3. Embed Security into MLOps and Development Pipelines
Just as DevSecOps integrated security into software delivery, organizations need a similar mindset for AI workflows. This can involve:
- Implementing security checks within data and model pipelines
- Versioning and monitoring models for unexpected behavior changes
- Using policy-based controls for deploying and rolling back models
- Automating checks for configuration drift and access misconfigurations
By treating AI artifacts—datasets, models, prompts, and configurations—as first-class assets in the development lifecycle, security becomes an integral part of how AI is shipped and maintained.
Implications for Business Owners and Technical Leaders
For business owners, AI promises competitive advantage, efficiency gains, and new revenue opportunities. However, if deployed without adequate security, it can also introduce:
- Regulatory and compliance exposure through mishandled data
- Brand damage from biased, incorrect, or manipulated AI outputs
- Operational disruptions if critical models are compromised
Technical leaders—CISOs, CTOs, and heads of engineering—must ensure that AI initiatives are aligned with a realistic security strategy. This involves budgeting for security tooling, allocating time within delivery roadmaps, and setting clear risk thresholds for AI usage.
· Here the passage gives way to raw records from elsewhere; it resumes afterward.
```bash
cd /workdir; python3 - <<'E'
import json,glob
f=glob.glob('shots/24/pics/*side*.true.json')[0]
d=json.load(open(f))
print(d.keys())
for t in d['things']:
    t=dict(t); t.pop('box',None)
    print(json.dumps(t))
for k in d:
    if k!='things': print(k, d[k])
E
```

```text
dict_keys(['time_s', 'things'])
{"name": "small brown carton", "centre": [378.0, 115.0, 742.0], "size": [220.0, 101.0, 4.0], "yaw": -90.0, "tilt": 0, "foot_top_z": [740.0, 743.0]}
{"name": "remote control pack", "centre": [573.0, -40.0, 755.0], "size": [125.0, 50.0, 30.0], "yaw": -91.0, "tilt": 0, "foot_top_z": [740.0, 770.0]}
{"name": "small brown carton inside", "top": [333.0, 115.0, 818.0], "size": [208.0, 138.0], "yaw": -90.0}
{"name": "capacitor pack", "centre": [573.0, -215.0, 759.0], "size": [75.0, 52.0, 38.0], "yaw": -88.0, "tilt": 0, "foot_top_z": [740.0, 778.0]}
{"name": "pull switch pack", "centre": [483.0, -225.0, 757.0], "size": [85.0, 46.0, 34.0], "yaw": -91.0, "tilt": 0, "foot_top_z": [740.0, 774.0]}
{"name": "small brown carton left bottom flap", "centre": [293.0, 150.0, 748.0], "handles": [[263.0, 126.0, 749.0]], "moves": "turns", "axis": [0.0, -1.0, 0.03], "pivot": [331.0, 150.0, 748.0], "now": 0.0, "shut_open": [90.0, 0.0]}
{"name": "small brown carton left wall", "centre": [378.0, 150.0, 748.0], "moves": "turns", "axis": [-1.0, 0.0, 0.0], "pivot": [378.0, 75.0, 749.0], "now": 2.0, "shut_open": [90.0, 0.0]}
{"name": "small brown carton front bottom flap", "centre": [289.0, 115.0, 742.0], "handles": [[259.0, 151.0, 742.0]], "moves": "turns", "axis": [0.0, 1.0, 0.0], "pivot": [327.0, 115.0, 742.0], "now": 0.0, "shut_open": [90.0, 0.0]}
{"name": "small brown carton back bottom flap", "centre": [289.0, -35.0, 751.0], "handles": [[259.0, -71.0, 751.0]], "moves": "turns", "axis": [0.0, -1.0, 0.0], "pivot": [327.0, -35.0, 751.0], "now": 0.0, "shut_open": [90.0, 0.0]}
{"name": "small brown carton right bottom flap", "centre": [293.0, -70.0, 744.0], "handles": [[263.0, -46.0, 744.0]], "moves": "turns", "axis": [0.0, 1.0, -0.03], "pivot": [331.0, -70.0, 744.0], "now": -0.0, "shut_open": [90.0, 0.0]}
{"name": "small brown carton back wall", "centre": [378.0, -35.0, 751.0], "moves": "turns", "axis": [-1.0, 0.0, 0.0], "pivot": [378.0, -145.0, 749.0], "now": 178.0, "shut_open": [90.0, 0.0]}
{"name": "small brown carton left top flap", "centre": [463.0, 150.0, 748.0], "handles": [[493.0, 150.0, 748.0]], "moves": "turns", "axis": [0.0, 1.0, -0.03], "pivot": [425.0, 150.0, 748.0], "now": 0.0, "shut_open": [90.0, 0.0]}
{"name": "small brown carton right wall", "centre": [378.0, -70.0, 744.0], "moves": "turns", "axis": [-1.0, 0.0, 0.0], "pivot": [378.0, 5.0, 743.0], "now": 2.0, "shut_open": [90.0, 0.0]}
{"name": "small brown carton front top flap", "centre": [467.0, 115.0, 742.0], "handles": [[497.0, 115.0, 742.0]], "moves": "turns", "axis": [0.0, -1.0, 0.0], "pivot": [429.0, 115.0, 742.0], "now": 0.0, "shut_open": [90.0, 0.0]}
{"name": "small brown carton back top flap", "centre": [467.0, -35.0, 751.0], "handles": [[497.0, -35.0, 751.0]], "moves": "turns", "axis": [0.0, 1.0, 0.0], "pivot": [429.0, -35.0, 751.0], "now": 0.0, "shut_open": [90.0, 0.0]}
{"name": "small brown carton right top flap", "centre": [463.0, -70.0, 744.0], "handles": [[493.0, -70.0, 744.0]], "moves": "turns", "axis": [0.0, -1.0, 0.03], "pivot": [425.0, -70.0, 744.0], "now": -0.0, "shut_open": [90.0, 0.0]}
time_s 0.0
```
AI Security as a Business Enabler
When done correctly, AI security is not just a defensive measure; it becomes a differentiator. Organizations that can prove their AI systems are robust, transparent, and well-governed will be better positioned to win trust from customers, partners, and regulators.
For web applications, customer portals, and data-driven platforms, this means combining strong cybersecurity practices with secure custom web development that accounts for AI-specific risks from the start.
Conclusion
The AI and Adversarial Testing Benchmark Report 2026 makes one thing clear: while AI is now core to business operations, security programs are still catching up. Most organizations are defending tomorrow’s AI-powered environments with yesterday’s tools and skill sets.
To close this gap, CISOs and technology leaders must modernize their approach—building AI security expertise, integrating adversarial testing, and embedding security into MLOps and development pipelines. Organizations that act now will be better equipped to harness AI safely and confidently, while those that delay risk exposing their most critical systems and data to evolving threats.